In honor of Black History Month the “Celebrating Our People” series will be showcasing a few of Proof of the Pudding’s talented Black American chefs and managers and their contribution to the culinary industry. We are dedicated to sharing their personal journeys through the world of food. Join us in celebrating the outstanding contributions of these black hospitality and culinary POPstars!
POP: Chef Hill, thank you for taking time to chat with us and share your experiences during this special month. To start, what have been the adversities you faced when you began your career as a chef?
CHEF HILL: While understanding that adversities are more about my own perception of a particular thing, I did notice early on that women in the professional kitchen space seemed a little inferior to men. This was not my own thinking, but how I would watch some male Chefs respond to women in the kitchen as if they were less qualified, and how those women Chefs would seem to accept this treatment, and respond with nothing but falling into line with what the male Chefs requested. I would notice that women would get different types of culinary tasks than men, such as preparing the salad or appetizers for parties instead of fabricating and preparing large quantities of meat for example. I’ve even witnessed women cry and experience extreme frustration over this.
POP: How did the adversities affect your career?

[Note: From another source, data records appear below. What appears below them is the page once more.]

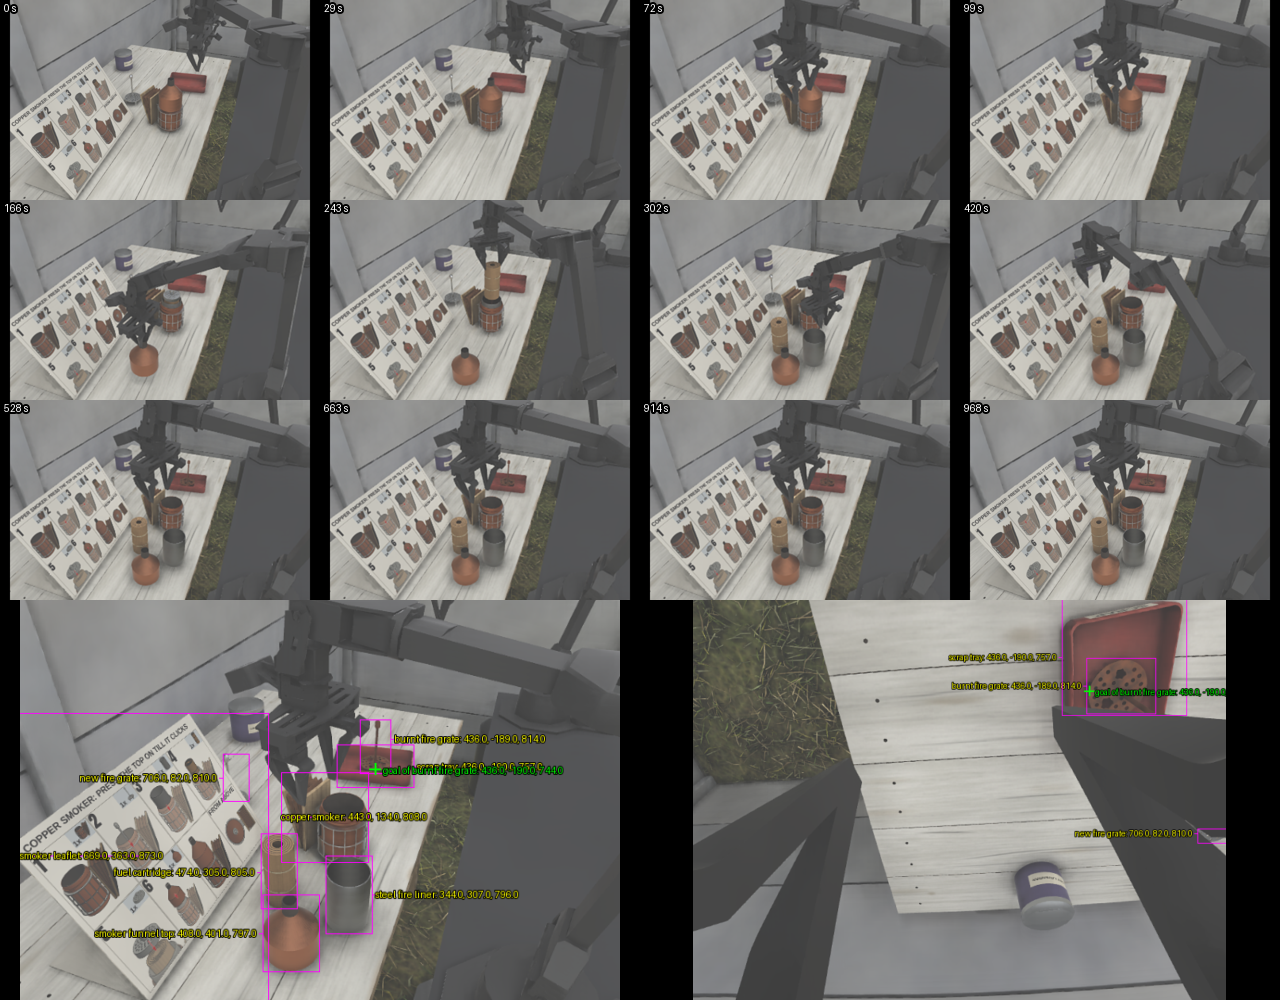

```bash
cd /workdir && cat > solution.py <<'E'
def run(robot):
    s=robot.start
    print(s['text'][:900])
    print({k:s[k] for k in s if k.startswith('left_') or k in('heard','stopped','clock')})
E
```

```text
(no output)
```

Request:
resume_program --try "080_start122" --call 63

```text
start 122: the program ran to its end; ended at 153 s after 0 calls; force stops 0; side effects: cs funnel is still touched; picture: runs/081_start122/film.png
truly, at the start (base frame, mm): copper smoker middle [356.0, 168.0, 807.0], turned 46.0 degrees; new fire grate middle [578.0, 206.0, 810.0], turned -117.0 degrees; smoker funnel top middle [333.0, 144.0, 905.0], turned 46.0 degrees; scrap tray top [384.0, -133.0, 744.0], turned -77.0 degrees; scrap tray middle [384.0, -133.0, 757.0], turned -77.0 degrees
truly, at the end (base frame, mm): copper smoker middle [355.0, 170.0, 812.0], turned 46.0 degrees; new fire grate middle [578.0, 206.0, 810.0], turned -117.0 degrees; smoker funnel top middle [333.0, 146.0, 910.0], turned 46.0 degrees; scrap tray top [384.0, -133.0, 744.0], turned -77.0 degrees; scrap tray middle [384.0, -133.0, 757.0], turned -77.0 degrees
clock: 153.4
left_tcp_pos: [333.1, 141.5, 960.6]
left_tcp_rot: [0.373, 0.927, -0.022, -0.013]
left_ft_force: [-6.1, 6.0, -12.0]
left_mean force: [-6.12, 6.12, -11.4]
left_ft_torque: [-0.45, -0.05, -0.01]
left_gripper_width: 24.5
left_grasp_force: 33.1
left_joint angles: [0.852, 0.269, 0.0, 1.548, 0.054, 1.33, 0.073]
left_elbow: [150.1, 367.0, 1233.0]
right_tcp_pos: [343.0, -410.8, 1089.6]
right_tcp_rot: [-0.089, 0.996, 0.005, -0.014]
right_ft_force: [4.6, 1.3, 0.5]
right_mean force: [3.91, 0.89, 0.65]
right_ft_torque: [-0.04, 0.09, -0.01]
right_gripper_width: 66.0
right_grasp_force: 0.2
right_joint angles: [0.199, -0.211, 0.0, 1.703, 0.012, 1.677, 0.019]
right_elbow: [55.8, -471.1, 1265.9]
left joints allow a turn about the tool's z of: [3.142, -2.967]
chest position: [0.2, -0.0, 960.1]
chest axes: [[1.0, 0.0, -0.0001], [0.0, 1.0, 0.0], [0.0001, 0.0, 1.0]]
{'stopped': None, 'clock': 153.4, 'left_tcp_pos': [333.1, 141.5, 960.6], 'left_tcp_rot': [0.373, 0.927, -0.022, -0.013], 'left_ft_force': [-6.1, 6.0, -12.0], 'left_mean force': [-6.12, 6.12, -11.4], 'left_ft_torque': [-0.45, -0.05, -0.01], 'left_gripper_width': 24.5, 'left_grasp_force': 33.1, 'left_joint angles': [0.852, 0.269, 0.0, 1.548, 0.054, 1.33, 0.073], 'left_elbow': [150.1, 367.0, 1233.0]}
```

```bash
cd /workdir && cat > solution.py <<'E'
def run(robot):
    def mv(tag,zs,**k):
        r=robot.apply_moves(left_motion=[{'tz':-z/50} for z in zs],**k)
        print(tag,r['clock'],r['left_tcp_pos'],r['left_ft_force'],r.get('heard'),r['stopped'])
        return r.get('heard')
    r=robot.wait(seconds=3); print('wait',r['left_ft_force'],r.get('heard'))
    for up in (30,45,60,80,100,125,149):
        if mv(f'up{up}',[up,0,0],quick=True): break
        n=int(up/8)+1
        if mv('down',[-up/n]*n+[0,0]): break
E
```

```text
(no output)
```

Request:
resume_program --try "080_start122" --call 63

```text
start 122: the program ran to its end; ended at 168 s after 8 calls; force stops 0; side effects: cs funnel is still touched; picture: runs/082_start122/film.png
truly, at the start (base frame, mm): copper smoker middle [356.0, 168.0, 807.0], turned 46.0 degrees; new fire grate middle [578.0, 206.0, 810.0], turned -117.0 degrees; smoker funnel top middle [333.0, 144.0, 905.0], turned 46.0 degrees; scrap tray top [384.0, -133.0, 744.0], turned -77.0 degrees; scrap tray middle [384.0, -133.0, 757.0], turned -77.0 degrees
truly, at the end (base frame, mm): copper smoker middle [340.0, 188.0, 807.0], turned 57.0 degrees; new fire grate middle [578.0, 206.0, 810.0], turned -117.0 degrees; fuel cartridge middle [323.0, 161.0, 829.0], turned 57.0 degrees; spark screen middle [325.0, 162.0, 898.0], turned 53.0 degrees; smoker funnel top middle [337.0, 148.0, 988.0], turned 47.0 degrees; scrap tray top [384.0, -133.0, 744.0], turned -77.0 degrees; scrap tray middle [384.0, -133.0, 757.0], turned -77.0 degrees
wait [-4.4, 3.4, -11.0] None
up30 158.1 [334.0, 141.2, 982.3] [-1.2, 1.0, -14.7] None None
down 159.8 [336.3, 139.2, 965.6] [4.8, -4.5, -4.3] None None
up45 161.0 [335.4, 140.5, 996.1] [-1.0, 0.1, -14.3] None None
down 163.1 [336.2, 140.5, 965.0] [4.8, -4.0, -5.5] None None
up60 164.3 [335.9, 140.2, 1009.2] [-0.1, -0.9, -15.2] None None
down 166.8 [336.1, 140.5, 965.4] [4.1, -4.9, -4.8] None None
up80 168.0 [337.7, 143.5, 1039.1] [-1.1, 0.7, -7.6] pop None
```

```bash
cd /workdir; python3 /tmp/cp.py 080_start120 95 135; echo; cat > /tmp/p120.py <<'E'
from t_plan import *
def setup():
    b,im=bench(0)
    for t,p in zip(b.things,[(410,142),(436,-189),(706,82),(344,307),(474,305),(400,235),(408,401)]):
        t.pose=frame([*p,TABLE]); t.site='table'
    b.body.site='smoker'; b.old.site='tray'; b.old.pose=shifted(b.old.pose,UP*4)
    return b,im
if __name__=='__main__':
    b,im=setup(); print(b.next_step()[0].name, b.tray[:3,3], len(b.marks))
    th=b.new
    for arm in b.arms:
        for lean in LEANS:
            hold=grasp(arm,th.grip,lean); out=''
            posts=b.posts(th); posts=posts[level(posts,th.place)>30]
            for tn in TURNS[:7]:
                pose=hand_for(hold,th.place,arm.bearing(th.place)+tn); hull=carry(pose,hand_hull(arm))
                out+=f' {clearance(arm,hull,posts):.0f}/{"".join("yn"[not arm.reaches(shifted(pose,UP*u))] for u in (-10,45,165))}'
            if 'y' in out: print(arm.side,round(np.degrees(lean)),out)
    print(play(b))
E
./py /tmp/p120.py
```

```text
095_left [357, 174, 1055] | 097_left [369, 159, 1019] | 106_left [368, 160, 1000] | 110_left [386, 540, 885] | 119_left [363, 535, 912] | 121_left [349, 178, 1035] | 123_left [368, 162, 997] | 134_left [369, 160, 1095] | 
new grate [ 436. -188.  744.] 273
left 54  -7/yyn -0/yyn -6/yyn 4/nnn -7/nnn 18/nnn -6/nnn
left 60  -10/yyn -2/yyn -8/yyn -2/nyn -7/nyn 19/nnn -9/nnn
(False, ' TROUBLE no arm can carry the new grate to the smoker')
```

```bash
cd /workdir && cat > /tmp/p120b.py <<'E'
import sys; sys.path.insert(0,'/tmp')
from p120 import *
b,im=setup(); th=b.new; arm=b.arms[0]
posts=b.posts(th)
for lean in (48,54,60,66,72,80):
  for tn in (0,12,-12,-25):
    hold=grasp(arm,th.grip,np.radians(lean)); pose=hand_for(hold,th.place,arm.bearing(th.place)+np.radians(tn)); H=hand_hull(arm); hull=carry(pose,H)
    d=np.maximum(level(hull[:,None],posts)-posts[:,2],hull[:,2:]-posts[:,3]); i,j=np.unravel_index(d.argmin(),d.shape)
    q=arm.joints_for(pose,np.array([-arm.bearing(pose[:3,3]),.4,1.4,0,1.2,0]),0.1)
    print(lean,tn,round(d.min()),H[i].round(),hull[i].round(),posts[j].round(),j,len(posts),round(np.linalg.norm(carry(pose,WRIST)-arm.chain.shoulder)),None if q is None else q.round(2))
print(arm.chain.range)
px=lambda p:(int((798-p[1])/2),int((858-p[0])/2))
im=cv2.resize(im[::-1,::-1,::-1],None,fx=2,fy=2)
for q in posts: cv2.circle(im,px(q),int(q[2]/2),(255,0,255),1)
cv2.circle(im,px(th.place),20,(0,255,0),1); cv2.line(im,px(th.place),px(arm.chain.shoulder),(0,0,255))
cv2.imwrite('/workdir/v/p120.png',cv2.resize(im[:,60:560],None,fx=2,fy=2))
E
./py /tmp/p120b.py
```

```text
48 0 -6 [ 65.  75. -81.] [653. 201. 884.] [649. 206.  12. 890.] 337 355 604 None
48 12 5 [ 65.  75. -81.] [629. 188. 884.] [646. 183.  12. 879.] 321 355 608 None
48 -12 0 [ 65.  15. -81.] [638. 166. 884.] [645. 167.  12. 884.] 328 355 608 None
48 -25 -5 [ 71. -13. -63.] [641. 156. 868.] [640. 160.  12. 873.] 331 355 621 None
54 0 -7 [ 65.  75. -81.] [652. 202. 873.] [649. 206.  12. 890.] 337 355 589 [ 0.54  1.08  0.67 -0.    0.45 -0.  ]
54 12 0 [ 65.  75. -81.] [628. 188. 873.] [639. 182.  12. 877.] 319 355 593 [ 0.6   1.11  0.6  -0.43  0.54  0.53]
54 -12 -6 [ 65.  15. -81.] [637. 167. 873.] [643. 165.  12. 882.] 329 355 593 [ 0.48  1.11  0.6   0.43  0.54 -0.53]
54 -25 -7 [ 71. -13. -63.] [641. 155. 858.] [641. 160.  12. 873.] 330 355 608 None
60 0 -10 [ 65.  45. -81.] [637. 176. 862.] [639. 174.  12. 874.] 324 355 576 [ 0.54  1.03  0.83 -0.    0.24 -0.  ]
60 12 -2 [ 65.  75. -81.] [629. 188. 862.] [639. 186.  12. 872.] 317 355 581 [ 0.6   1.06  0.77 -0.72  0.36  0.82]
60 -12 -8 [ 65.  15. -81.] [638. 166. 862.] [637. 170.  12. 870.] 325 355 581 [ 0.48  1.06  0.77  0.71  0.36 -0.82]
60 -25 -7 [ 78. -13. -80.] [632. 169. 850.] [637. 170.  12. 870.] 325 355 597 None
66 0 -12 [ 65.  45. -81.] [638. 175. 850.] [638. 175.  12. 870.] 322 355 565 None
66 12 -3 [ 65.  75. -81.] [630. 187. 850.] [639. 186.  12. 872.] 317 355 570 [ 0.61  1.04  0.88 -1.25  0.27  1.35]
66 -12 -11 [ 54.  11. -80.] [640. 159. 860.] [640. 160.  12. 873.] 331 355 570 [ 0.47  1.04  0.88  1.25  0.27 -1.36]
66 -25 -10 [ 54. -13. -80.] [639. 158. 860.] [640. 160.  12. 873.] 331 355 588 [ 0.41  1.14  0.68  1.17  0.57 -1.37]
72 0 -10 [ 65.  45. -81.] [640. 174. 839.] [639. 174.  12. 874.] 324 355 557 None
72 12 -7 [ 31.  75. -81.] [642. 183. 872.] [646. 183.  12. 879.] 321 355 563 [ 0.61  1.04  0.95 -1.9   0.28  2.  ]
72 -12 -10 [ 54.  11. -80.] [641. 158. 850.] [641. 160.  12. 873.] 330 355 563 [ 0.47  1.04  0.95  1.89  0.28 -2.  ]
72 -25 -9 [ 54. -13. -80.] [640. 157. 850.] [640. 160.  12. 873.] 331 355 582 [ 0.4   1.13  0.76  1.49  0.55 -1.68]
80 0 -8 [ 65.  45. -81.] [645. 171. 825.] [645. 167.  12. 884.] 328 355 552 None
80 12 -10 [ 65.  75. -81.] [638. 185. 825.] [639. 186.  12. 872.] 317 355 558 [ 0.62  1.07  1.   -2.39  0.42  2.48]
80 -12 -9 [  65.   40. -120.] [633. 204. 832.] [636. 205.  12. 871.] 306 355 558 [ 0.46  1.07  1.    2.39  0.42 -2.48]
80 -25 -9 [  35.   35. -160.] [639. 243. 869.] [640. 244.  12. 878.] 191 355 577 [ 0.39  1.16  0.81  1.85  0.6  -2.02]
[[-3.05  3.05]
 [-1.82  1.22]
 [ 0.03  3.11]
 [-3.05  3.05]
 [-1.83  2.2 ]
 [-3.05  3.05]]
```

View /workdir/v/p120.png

CHEF HILL: It was never my own belief that men were superior to women in the kitchen. After all, it has been us women in the kitchen since the dawn of time, preparing and creating meals for our men and our families. Women were the first, true Executive Chefs in my mind. Seeing and experiencing the shift once I got into the professional kitchen however, made me realize that I would always need to be empowered as a woman in the kitchen, and that I would also need to empower as many other women that came through the kitchen feeling inferior. I would place myself in areas where I took the more challenging culinary tasks. I would come in early and sign my name beside the tasks that most men would normally do. I pressed through by simply inserting myself. My experience allows me to be able to be a beacon for women to stand up in their power in the kitchen, and in life.
POP: What has been your motivation for staying in the industry?
CHEF HILL: Tyler Perry once said, “that thing you do best, that takes the least of your effort, is your gift.” This has been my motivation. All things food and parties have been my gift since birth. Why not choose this for my career? After all, it’s never really like work when you’re doing what you love. This is my lane.
POP: What do you love about working at Proof?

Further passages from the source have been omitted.